Top mistakes email marketers make and how to avoid them

Email marketing is one of the most widely used promotional channels. Because the competition is so fierce — 93% of B2B business owners use newsletters to connect with target audiences and acquire leads — it’s getting increasingly harder to get the recipient’s attention.
Hence, there’s no room for mistakes. However, no matter how brilliant your email campaigns are, we may commit those mistakes when contacting clients.
As you are working on email marketing campaigns, there are a lot of things that can go awry at any moment. From putting a broken link inside the copy to rendering issues, the effects of email marketing mistakes can go anywhere from "whatever" to a full disaster.
To be sure your email marketing strategy represents the company in the best way possible, make sure to avoid the following mistakes:
Since it takes time to curate a custom subscriber base, some marketers look for an easier way — such as purchasing a ready-to-go email database. Buying ready-to-deploy subscriber lists is one of the most common marketing mistakes. At first, it seems a perfect way to reach out to thousands of people, but in the long run, it turns out that purchasing an audience is not a viable marketing strategy.
However, you should try to avoid the approach because the audience of the database didn’t sign up for an email — to most readers, your email will be irrelevant, so they will quickly flag it as spam.
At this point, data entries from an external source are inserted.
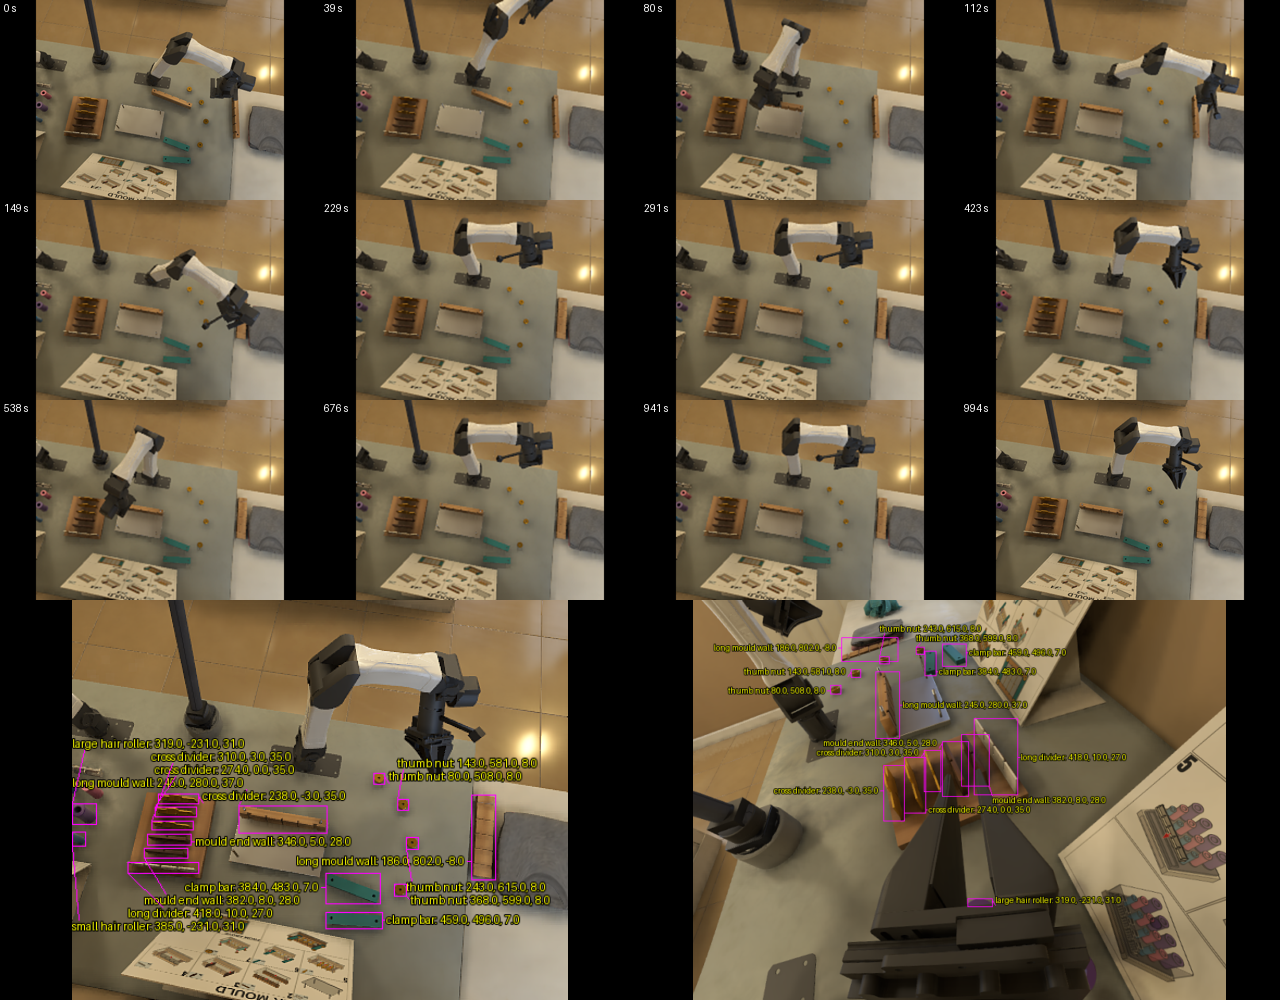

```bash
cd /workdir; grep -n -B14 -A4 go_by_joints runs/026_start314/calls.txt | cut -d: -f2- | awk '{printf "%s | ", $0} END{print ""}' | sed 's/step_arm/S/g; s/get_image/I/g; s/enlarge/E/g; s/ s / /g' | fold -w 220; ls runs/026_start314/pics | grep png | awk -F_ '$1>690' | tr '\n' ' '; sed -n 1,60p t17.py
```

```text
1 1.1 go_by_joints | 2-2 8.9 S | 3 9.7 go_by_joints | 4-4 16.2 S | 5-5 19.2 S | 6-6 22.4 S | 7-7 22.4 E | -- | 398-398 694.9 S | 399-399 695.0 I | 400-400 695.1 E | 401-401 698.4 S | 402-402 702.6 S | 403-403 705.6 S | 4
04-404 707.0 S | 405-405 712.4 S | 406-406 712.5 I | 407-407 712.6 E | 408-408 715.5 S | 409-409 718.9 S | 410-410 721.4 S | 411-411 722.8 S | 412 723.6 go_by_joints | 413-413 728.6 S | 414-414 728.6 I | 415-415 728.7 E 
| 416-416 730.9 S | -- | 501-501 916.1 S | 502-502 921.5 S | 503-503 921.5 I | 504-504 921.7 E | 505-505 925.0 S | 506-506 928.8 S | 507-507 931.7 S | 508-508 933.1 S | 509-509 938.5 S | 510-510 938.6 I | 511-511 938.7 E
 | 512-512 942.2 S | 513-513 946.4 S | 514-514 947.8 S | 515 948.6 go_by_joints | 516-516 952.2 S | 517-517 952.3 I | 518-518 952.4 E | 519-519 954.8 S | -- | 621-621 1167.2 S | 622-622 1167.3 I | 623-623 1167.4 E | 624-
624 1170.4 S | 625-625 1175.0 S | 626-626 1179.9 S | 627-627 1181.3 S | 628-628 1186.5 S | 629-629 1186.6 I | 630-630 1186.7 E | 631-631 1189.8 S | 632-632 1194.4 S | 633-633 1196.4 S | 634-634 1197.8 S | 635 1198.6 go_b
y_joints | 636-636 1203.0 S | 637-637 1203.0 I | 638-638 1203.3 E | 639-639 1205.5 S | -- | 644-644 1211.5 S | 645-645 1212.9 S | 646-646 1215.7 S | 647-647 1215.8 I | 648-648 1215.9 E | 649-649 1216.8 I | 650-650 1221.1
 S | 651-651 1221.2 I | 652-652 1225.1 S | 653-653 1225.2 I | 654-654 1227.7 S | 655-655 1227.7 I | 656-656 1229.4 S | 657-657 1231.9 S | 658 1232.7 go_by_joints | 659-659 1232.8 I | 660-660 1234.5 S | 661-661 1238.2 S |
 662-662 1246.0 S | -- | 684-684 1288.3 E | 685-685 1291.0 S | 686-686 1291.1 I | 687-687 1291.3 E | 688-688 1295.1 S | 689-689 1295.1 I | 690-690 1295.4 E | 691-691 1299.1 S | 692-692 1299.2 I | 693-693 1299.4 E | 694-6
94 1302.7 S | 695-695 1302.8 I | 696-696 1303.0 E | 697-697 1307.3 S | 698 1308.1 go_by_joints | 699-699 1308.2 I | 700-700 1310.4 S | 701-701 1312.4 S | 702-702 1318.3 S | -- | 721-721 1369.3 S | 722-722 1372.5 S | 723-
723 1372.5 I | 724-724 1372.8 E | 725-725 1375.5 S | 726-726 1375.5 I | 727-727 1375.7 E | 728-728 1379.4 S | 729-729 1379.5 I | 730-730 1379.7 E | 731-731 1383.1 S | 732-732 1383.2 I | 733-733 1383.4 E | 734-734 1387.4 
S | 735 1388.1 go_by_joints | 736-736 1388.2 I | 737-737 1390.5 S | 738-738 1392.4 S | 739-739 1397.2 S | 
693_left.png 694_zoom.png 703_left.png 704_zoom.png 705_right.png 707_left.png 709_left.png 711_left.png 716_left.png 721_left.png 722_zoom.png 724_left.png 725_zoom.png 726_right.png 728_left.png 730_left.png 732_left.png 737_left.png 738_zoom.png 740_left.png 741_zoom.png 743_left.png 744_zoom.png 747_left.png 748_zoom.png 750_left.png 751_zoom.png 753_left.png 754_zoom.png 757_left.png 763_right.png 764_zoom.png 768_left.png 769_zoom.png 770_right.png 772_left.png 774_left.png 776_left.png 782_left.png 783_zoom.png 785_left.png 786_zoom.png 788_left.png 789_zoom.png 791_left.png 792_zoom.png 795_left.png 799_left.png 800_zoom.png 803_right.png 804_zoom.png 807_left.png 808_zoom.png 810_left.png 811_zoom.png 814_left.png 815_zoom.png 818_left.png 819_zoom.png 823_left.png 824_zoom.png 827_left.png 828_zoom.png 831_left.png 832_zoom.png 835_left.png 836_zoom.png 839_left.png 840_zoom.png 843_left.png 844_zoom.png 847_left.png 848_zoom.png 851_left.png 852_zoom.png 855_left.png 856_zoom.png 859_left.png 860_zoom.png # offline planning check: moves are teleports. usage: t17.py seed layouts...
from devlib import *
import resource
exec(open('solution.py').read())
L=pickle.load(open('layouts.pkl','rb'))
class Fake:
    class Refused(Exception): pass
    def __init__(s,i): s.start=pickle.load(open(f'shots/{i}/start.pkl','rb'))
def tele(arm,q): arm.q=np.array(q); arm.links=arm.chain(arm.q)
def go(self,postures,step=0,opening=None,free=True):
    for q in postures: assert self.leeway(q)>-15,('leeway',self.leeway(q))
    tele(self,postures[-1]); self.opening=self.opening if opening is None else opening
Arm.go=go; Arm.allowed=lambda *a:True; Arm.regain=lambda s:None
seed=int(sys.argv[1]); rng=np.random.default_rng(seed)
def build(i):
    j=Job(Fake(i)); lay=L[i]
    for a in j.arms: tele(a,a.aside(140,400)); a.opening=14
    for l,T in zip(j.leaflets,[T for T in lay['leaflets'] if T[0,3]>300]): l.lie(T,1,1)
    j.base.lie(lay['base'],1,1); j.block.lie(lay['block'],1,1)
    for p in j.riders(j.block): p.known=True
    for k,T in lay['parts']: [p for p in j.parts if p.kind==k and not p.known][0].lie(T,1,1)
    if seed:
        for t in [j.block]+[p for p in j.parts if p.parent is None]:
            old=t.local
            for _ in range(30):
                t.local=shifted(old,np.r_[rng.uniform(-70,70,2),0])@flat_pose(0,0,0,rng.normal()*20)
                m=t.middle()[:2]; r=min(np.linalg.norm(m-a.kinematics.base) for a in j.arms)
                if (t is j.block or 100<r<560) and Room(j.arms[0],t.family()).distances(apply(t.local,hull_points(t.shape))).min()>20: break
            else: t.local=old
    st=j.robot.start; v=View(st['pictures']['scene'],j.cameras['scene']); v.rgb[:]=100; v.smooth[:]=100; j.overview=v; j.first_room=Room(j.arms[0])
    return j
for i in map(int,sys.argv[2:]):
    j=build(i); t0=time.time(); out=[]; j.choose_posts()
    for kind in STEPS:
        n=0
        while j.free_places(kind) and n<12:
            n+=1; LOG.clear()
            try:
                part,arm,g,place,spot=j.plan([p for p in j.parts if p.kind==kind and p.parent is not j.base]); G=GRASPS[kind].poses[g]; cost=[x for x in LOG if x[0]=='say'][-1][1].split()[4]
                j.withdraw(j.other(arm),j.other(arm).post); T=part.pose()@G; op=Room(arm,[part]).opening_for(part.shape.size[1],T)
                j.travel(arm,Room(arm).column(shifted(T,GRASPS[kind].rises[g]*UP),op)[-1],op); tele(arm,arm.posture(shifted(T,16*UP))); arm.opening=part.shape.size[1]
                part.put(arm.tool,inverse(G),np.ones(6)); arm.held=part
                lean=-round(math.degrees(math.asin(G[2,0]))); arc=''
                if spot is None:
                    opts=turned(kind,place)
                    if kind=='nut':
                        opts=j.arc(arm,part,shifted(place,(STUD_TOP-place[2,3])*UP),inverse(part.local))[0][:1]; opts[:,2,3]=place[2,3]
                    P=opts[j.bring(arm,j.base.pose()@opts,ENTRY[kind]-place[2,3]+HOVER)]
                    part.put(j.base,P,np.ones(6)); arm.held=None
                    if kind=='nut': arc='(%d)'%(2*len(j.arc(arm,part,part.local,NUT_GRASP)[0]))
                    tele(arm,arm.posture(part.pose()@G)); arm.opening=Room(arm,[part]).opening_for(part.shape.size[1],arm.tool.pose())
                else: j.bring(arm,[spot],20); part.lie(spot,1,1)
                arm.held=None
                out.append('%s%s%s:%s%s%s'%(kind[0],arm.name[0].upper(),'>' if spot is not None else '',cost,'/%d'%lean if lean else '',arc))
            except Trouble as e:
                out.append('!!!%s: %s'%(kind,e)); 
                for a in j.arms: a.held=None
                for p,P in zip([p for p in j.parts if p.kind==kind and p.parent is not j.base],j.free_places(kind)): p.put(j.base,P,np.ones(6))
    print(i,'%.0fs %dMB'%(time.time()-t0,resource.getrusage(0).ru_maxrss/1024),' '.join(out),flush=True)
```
Every time your corporate email is reported is one time too many since the email client will filter it, and your email will not reach even genuine readers.
As we know, being flagged as spam affects deliverability of future campaigns. Find other reasons that affect it in this Ultimate Email Deliverability Guide.
Even when collecting your database manually and adding to your list only those users who registered on your website or for an upcoming event, you need to get the user’s permission.
According to the GDPR regulations and the CanSPAM rules, users, when subscribing to your newsletters or joining your website, must check the “I give my consent” box manually on their own.
(Souce: Registration form on the MAC Cosmetics website)
Otherwise, your newsletters are considered unsolicited.
Users who register with your website expect a certain reaction from you. We’re talking about welcome emails.
Normally, in such emails, brands share with users instructions on using their tool and offer the most recent blog posts or the most popular product items.
(Source: Email from Goodreads)
It would be nice of you to notify email recipients about how often you will reach out to them and what will be in those newsletters. Be sure to highlight your strengths.
You may also add your personal signature if you like.
Immediately send a welcome/a series of onboarding emails. Build a necessary workflow with your ESP.
Remember that the first welcome email should go the minute your new subscriber registers with your website or signs up for newsletters.
It’s impossible to overrate the importance of email marketing campaign planning and setting clear goals for every newsletter you send.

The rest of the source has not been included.